I've had a Rev2 MRT for a year or two now.

Reliability: They are very well screwed together, and engines and gearboxes are strong. The head gasket went on mine, not uncommon on any turbocharged car. Using the correct coolant is essential to prevent head corrosion and HG failure. Many insist on Toyota ForLife, but any good 'red' coolant with corrosion inhibitors works fine. Although generally reliable, turbos have a myriad of systems and sensors; the engine is festooned with sensors and solenoids, even the power-steering system is separately ECU controlled, so there is a lot potentially to go wrong. Having said that, in 14k miles, other than the HG going, the only snag I've had on mine is a leaking PAS rack seal. It is possible to diagnose ECU fault codes on the car yourself with nothing more than a paperclip, however!
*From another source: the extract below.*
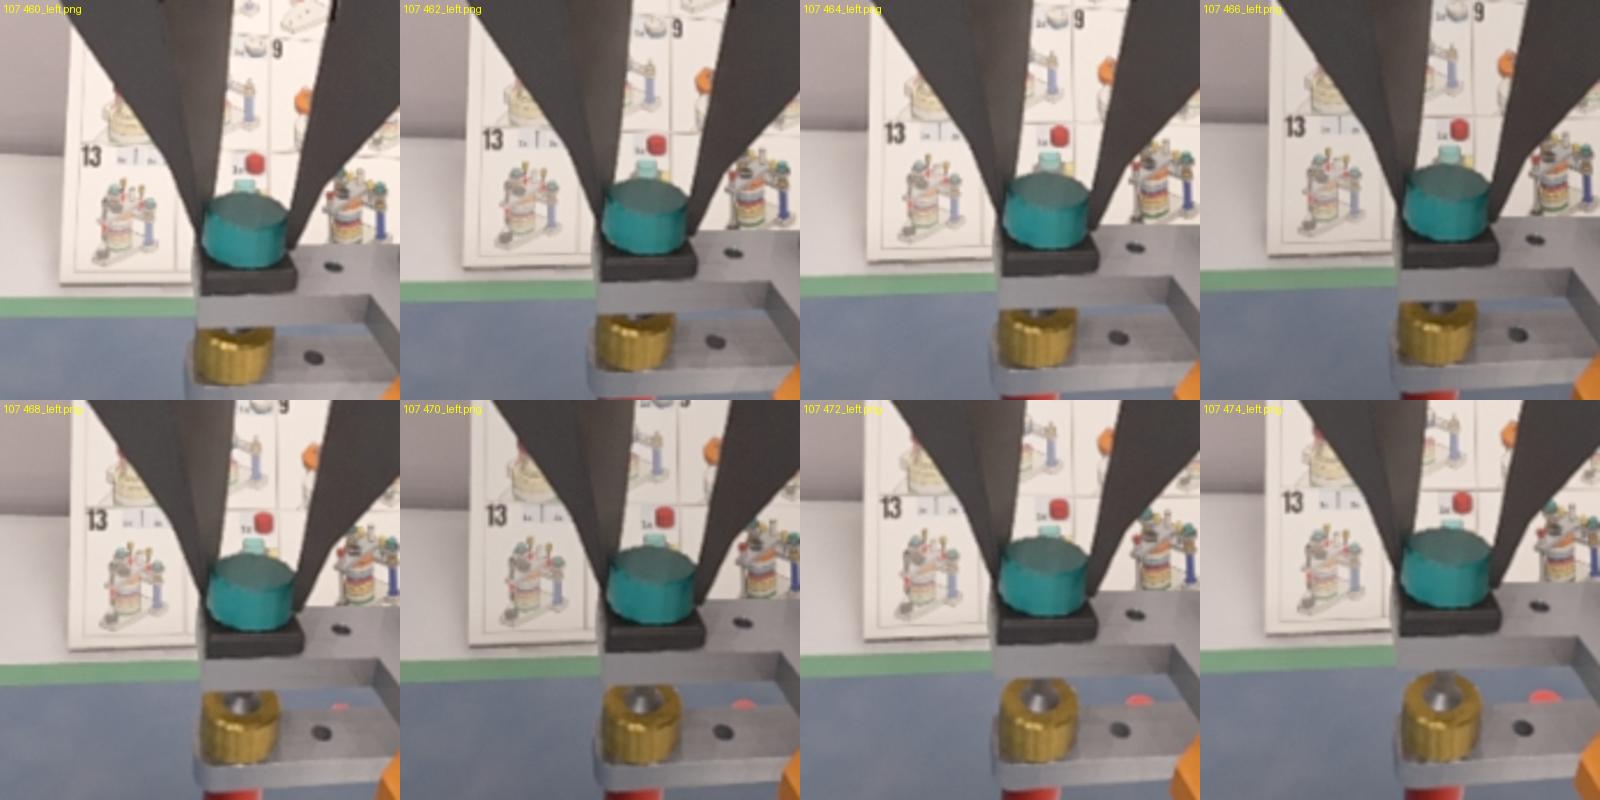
Bootspace: It's pretty deep in the back, useful enough. You'll get a set of golf clubs in easily. There is some room in the nose but not much. Some owners take the spare wheel out of the nose and use the extra space. You'll even get a fair amount of shopping behind the seats.

Parts: Haven't had a problem obtaining them, though parts are expensive. I've sourced the odd bit from Toyota and most things are already in the UK. Certainly Toyota UK have been fine with supplying MR2T-specific parts. Haven't used them for maintenance, as anyone using Toyota to work on their MRT needs their head examined. There are plenty of specialists, 3S, Millway, Fensport, Rogue etc. These outfits are good for performance parts as well.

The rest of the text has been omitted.